Деловая справка занимала шесть страниц. Чтобы ознакомиться с ней, потребовалось всего десять минут. А обсуждение вопроса длилось уже час. «Безбожно тратим время на то, чтобы затуманить ясный вопрос…» – думал Рудаков. Он взял папку с опросными материалами и подписал несколько завизированных членами бюро решений обкома.

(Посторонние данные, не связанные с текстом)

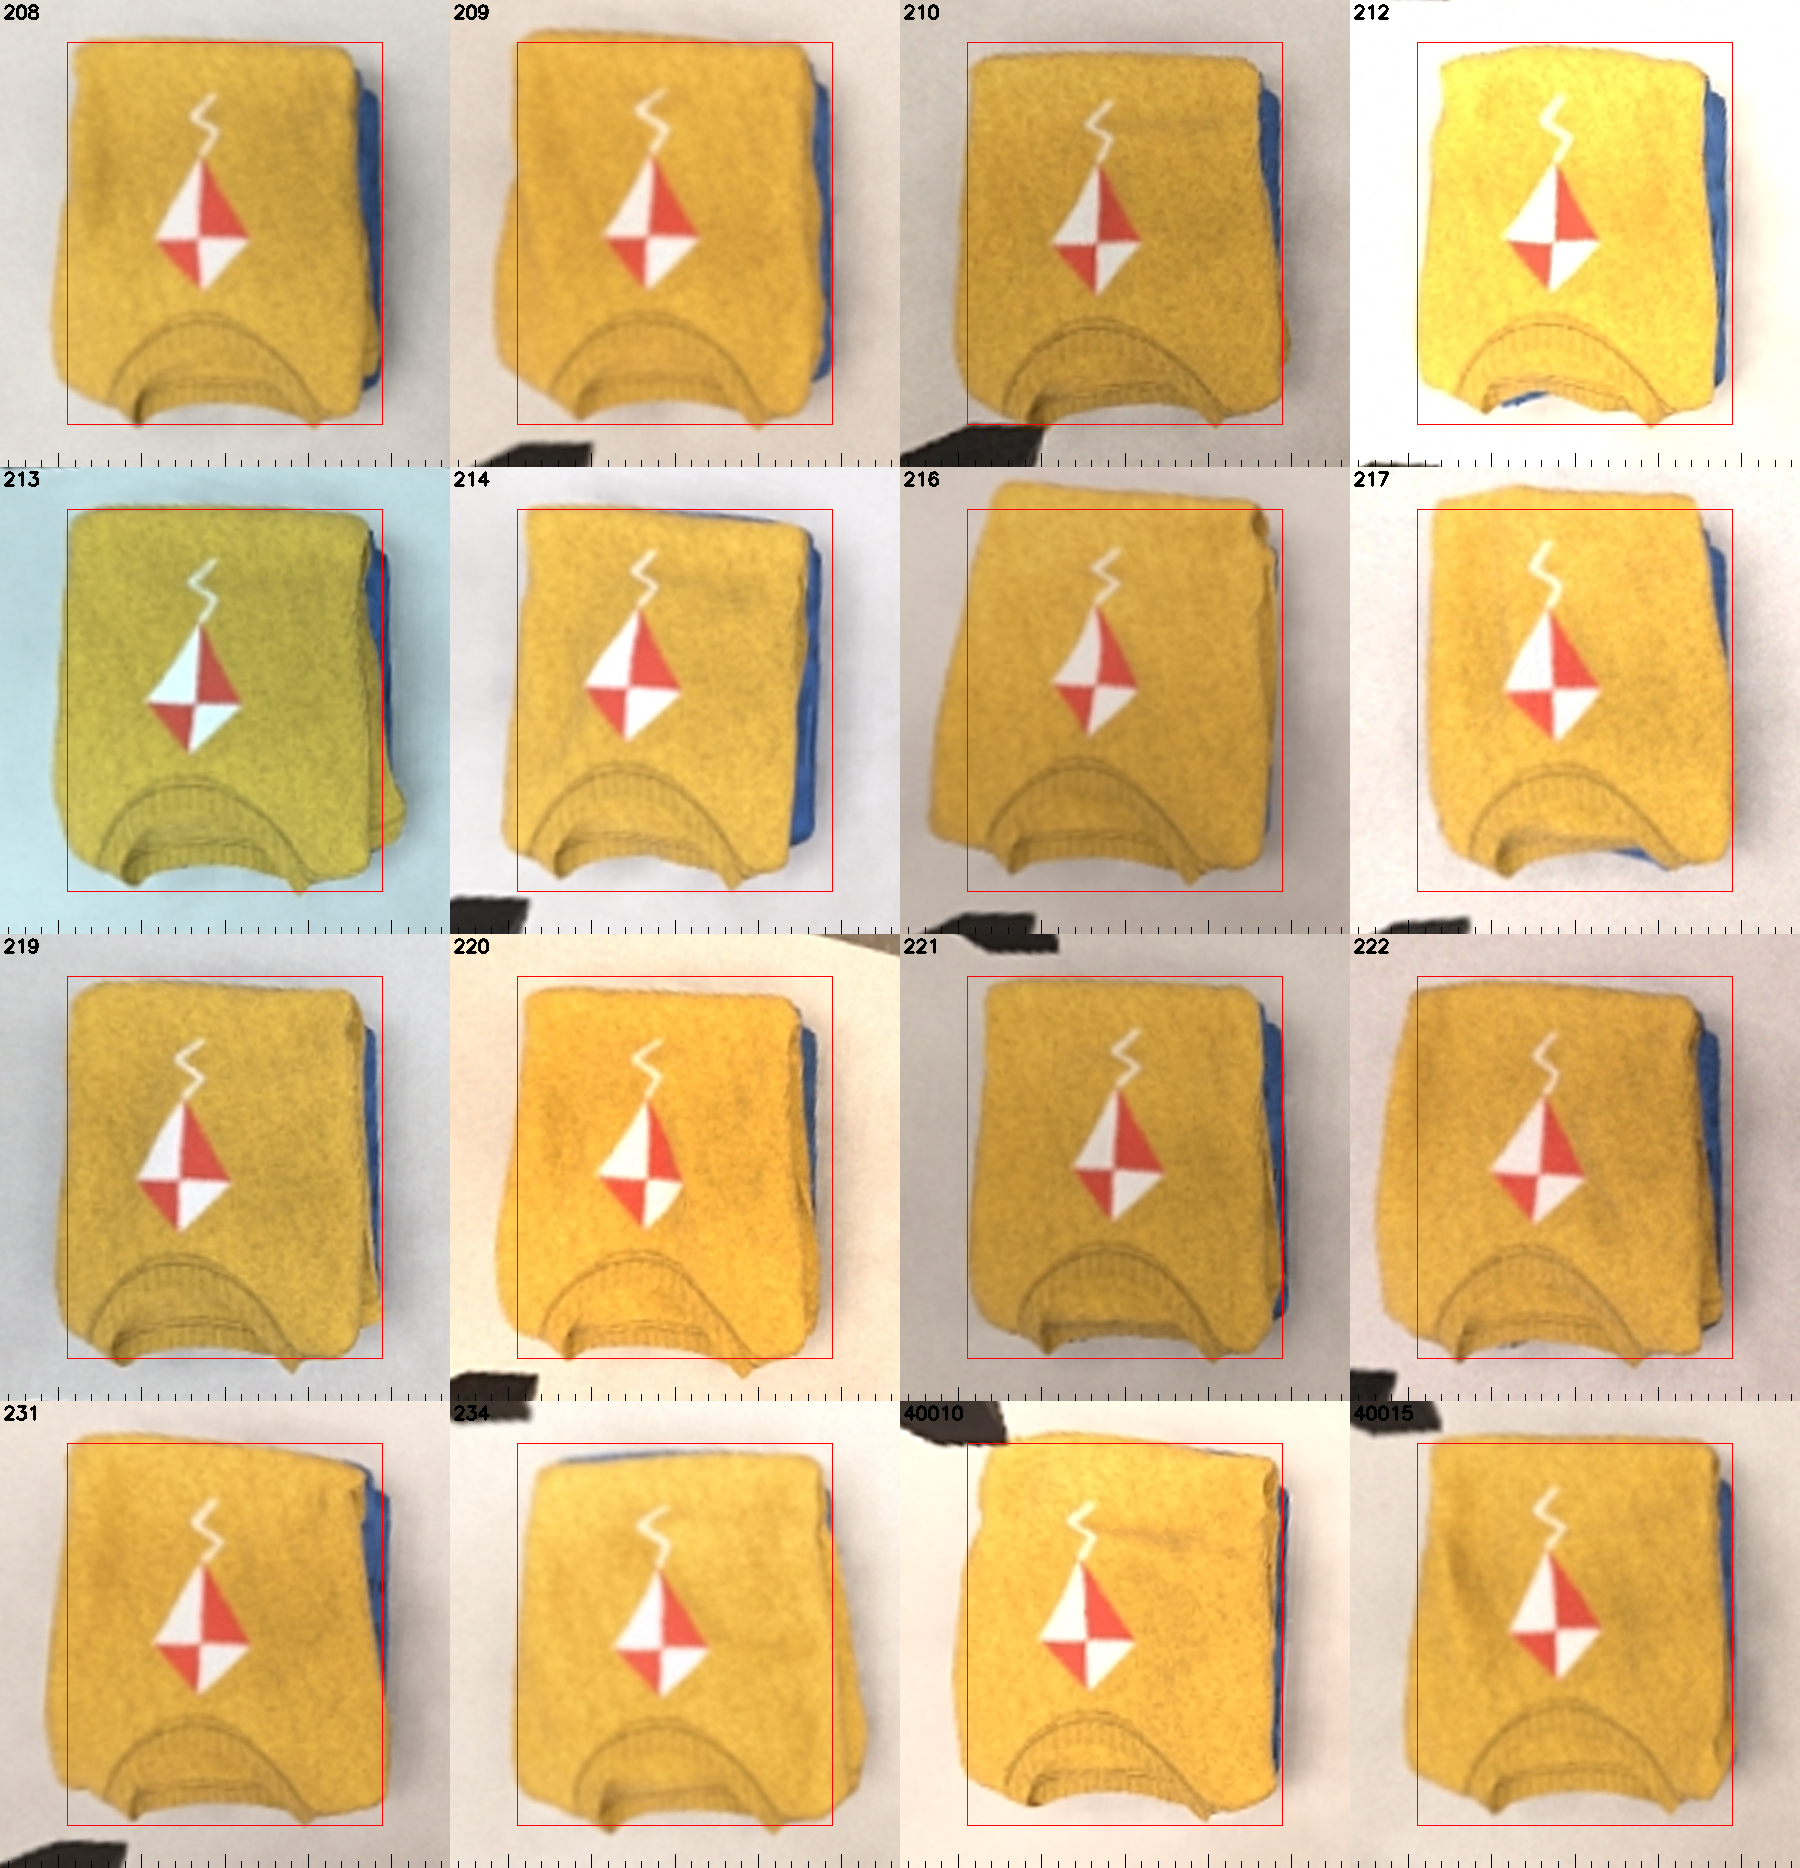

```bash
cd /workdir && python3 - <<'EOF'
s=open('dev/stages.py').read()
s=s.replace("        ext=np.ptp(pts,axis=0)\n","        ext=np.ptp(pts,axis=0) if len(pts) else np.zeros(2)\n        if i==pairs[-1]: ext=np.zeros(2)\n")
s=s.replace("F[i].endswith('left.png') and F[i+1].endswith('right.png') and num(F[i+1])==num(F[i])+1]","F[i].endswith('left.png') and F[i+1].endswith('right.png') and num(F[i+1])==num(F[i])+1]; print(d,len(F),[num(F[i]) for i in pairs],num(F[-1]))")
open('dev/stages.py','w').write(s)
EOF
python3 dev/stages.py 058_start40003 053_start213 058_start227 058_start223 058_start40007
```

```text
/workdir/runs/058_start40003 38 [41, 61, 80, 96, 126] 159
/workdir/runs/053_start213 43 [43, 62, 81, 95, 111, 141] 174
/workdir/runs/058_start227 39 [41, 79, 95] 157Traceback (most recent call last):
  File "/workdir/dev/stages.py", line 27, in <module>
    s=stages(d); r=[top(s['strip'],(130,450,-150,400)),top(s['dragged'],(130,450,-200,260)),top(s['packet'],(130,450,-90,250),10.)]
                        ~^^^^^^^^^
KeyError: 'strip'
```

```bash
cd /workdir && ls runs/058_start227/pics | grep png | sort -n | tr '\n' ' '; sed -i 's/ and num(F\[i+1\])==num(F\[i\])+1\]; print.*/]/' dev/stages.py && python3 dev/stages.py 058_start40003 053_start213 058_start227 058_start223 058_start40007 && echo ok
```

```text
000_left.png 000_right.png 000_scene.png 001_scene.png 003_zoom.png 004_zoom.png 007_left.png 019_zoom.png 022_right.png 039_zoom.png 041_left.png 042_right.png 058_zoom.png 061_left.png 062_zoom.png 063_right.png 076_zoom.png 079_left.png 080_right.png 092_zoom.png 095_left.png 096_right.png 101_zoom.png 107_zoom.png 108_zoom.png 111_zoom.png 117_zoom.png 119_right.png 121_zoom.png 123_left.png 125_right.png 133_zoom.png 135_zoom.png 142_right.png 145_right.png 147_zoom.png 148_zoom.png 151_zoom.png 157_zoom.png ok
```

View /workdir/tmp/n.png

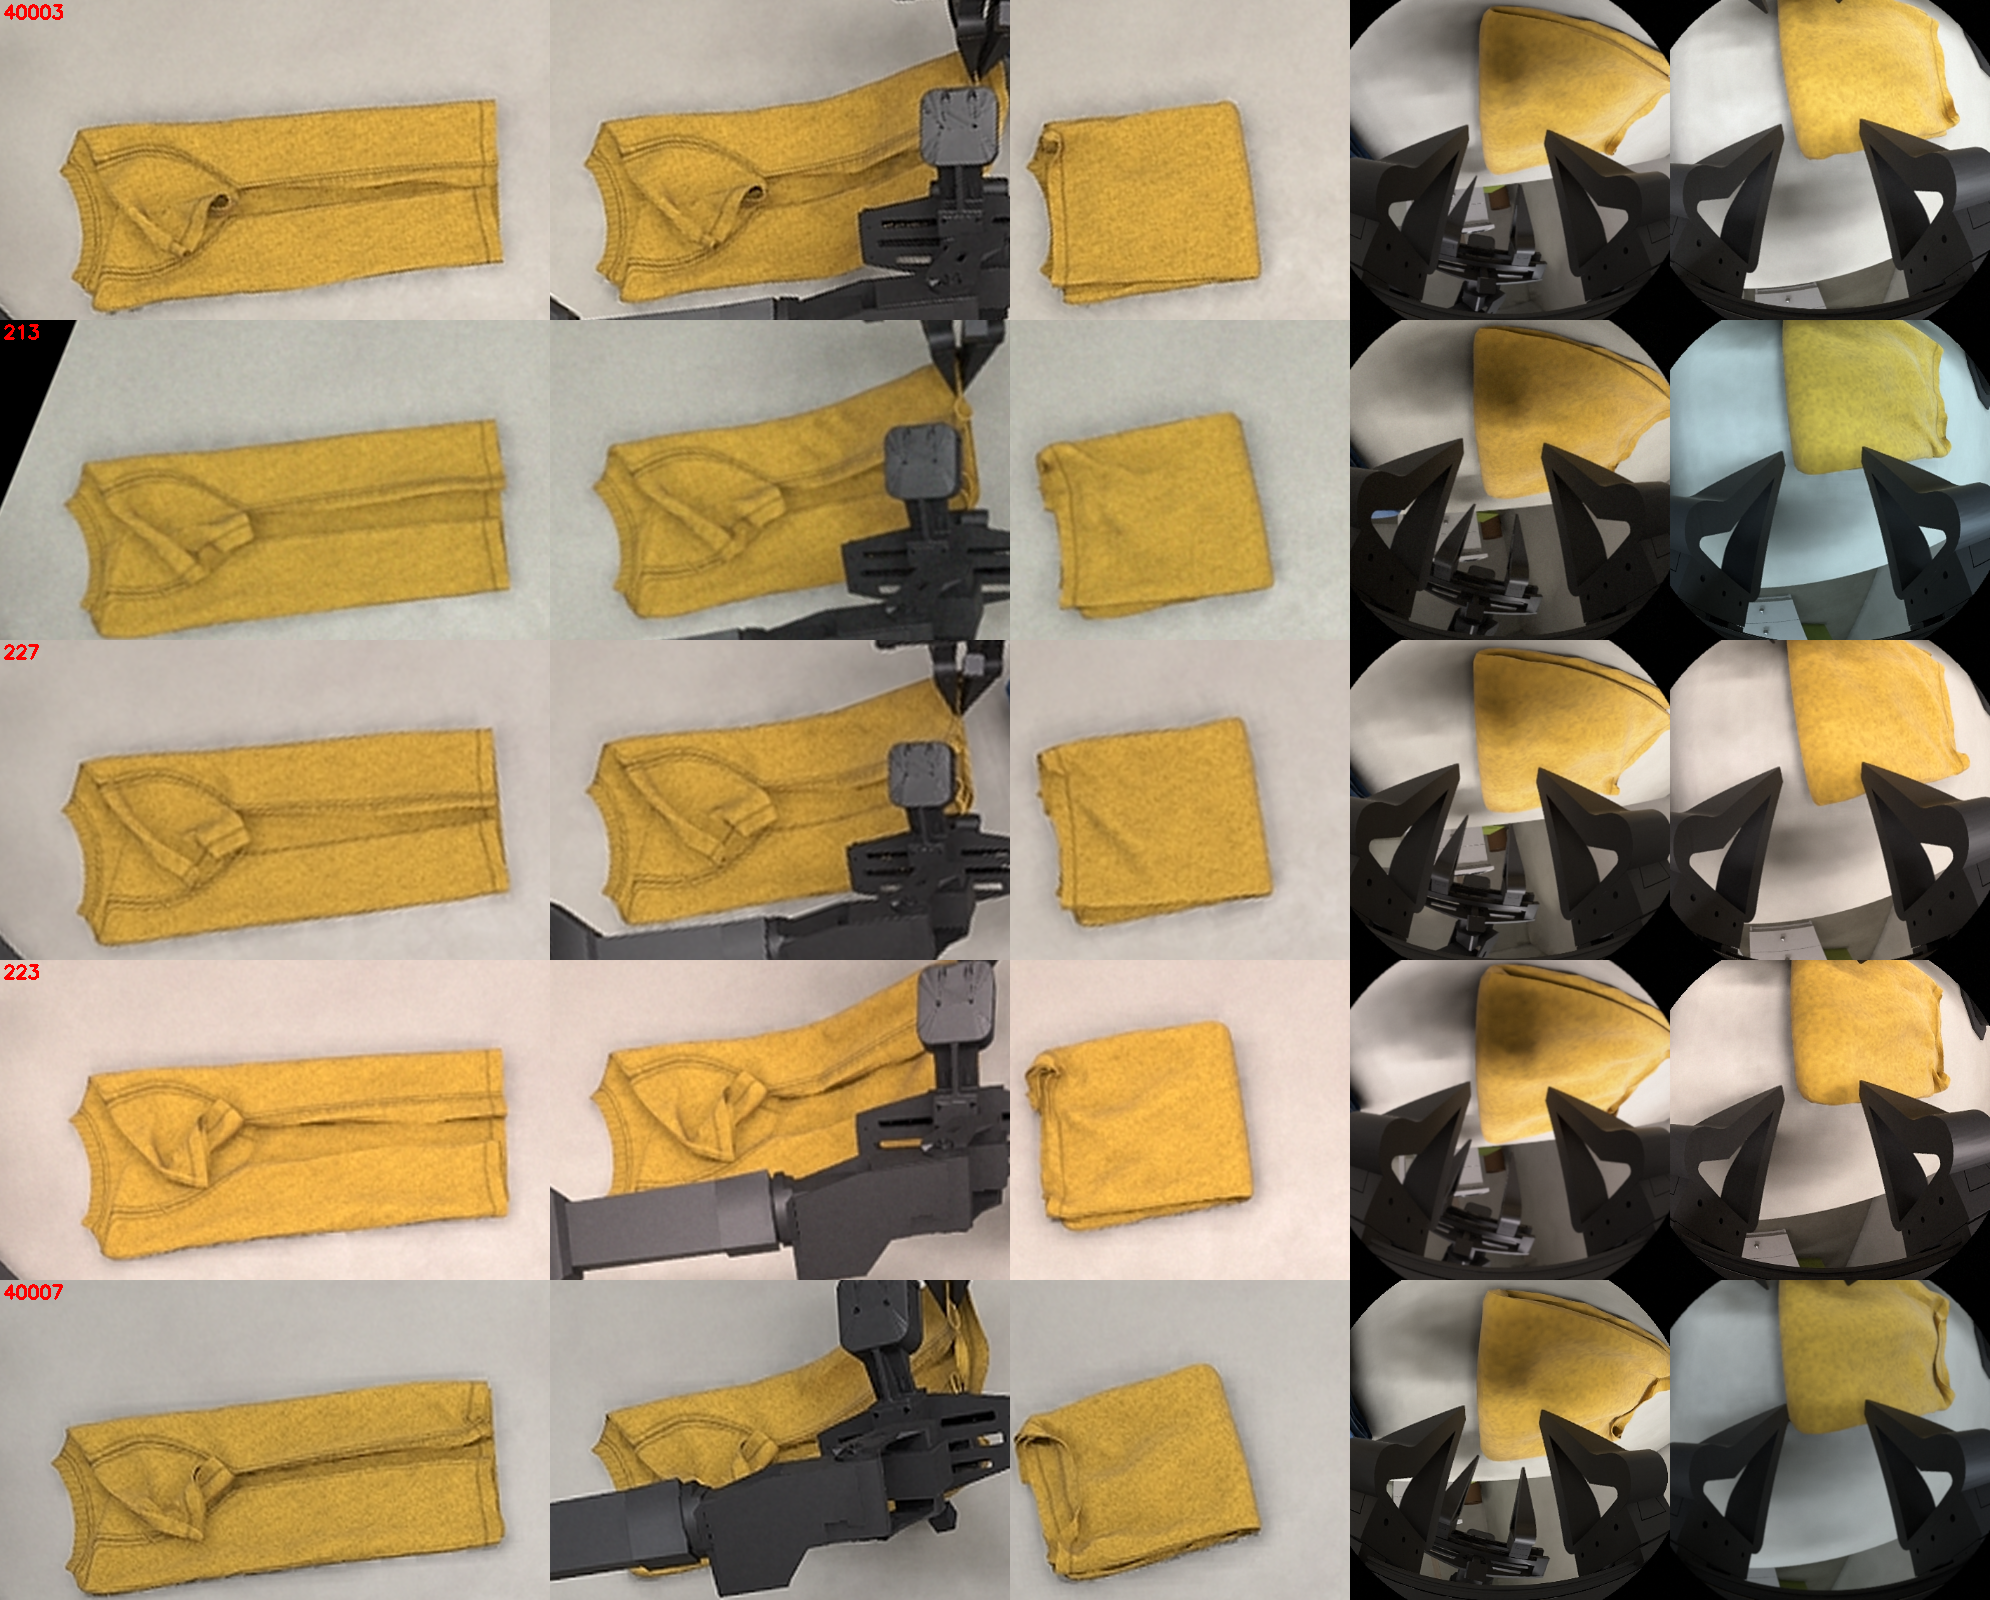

Директор базы говорил уверенно, как человек, привыкший распоряжаться. Называл цифры и фамилии, знакомые по справке, приводил лишь положительные примеры работы базы, всячески увиливая от разговора о хищениях.
В комнате было душно. Рудаков подошел к окну и открыл форточку. Но Кусков испугался морозного воздуха. Пришлось форточку опять прикрыть.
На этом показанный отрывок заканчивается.